Sei que é feio ouvir a conversa das outras pessoas, mas quando estamos numa fila, num espaço pequeno, mesmo não querendo acabamos por ouvir algo que não nos diz respeito. O problema centrou-se no exato momento em que oiço dizer "ah, a professora do meu também propôs isso, mas matriculamo-lo na mesma no 1.º ano".
Defeito de profissão, chamemos-lhe isso, fiquei com o radar sintonizado. Feio, admito, mas curiosa.
Resumidamente, a conversa entre dois pais centrava-se na temática de inscrever ou não os filhos no 1.º ano com 5 anos. Pelos vistos as Educadoras de ambas as crianças propuseram aos pais a frequência de mais um ano no Jardim de Infância de forma a entrarem no 1.º ano com 6 anos, a caminho dos 7.
Enquanto um dos pais aceitou a proposta da Educadora de Infância e deixou o filho mais um ano no Jardim de Infância, alegando que considerava que agora o filho tinha maturidade para fazer uma boa aprendizagem, o outro pai manifestava opinião contrária, dizendo que o filho iria entrar com 5 anos porque estava curioso para aprender, apesar de só fazer os 6 anos em novembro. "Dificuldades? Estaremos lá para apoiar."
Este assunto é debatido todos os anos com os Encarregados de Educação, Educadoras de Infância e Professores do 1.º ciclo. Qual a melhor decisão: permanecer mais um ano no Jardim de Infância, brincando e ganhando maturidade ou matricular a criança no 1.º ano, uma vez que entre um a dois meses fará os 6 anos?

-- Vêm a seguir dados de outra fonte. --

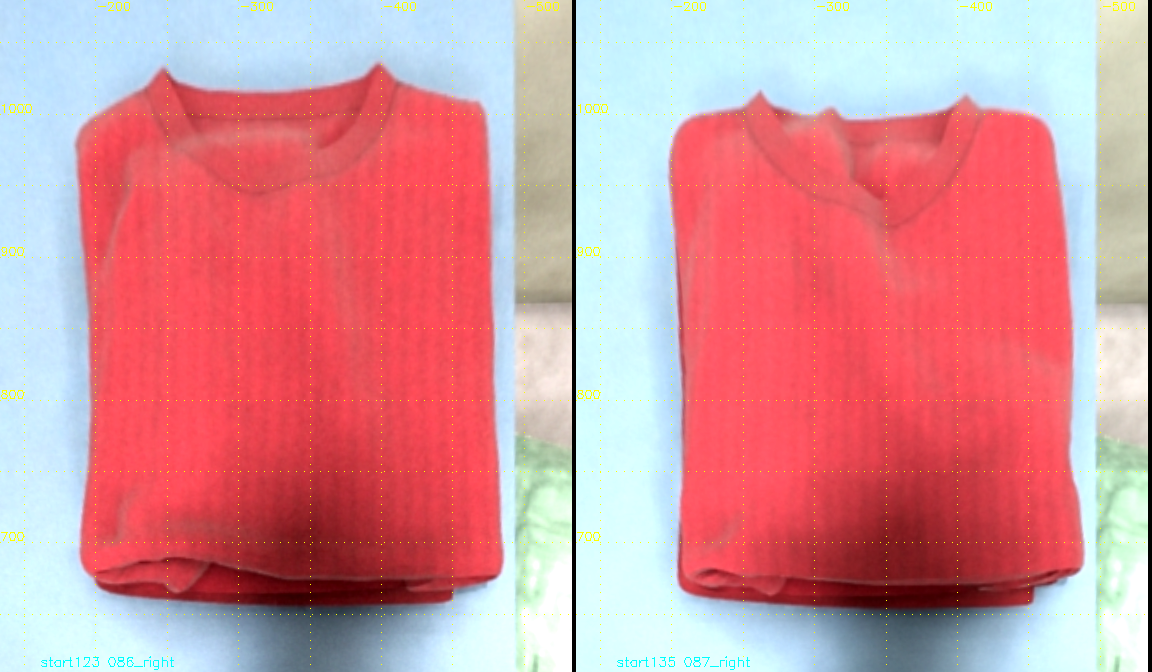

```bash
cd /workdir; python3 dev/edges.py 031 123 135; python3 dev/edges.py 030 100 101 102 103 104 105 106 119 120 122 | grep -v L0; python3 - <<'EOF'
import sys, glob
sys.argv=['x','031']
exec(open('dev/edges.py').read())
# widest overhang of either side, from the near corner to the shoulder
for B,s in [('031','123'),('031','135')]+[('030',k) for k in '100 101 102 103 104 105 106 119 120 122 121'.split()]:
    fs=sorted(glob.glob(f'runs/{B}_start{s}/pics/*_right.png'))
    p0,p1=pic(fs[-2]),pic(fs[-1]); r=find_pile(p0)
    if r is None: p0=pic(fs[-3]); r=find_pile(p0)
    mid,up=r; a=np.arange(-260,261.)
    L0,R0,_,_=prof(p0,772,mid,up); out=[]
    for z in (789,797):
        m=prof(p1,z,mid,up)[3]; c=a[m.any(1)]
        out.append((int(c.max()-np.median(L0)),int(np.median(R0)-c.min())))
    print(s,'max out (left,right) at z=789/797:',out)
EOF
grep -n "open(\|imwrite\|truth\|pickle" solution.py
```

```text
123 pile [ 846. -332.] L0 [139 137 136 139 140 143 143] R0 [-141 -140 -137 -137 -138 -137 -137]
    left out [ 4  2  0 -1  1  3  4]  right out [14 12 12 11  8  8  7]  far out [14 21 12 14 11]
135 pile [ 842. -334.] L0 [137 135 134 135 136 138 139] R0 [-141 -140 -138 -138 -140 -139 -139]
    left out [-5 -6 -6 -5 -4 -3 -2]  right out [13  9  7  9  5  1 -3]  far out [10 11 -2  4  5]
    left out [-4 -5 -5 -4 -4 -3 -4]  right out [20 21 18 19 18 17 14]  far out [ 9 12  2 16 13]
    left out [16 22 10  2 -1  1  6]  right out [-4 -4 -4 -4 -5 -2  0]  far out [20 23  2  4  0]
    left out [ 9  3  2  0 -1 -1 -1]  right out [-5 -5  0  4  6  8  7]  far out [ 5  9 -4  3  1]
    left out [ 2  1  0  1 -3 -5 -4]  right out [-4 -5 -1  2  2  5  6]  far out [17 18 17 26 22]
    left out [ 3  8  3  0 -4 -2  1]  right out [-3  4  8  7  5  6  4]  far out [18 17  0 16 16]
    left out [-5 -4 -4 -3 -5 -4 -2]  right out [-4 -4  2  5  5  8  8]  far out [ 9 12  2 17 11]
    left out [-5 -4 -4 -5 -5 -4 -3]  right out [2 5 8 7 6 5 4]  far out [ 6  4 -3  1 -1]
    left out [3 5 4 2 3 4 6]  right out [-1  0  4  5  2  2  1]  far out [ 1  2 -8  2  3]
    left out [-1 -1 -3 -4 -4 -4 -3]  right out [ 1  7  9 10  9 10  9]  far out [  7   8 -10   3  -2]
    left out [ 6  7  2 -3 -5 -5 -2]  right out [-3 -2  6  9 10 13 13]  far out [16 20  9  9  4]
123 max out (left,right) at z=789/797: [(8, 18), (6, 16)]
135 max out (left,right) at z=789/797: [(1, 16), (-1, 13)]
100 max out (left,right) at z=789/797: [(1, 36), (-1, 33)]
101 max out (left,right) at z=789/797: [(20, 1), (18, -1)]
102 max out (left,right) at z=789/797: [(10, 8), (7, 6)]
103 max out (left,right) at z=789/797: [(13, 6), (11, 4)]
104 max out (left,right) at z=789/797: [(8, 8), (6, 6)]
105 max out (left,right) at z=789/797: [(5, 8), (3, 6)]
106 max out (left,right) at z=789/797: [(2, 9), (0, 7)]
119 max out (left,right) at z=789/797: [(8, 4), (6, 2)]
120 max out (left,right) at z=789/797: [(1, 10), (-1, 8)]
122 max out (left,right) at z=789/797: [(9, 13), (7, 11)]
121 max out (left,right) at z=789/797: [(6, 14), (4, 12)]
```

Muitos Encarregados de Educação, pais, avós, ... consideram que o facto de a criança entrar para o 1.º no com seis anos a fazer os sete entre outubro, novembro ou até dezembro, esta está a perder um ano de escola. Muitos Educadores e Professores consideram que é exatamente este ano que fará a diferença em sala de aula e na predisposição para aprender, sem questionar o número de horas que vai passar a estar sentado com uma ficha de trabalho à frente.
Os programas são extensos, o grau de exigência e cumprimento dos mesmos faz com que o professor tenha que "impor" um ritmo de trabalho em que muitas das vezes a criança de 5 a fazer 6, a trabalhar ao lado do colega de 6 que faz 7 em janeiro, não é de todo compatível. Procuramos criar autonomia nas crianças, mas um ano de diferença, nestas idades e nesta fase de aprendizagem, faz muita diferença.
É óbvio que há crianças que entram na escola com 5 anos (eu fui uma dessas crianças) e que fazem as aprendizagens tal como as outras crianças, e por vezes até alcançam excelentes resultados académicos.
A minha questão, e daí este meu pensamento, é apenas uma: na sociedade atual em que o tempo para brincar é pouco, tal é o elevado número de atividades que as crianças têm de frequentar face à incompatibilidade de horários de muitos pais, qual a pressa em retirar a possibilidade da criança continuar a ser criança?
É claro que as crianças aprendem, é claro que os pais estarão presentes para apoiar... mas este apoio é "uma faca de dois gumes", pois a criança habitua-se à presença de um dos pais sempre que realiza tarefas escolares e dificilmente fará as mesmas sozinha, mesmo não tendo dúvidas.
Por outro lado, pergunto: numa sociedade em que nos queixamos da imaturidade presente nas crianças em idade "desfasada" da mesma, por que não as deixamos crescer calmamente e alcançar a maturidade necessária?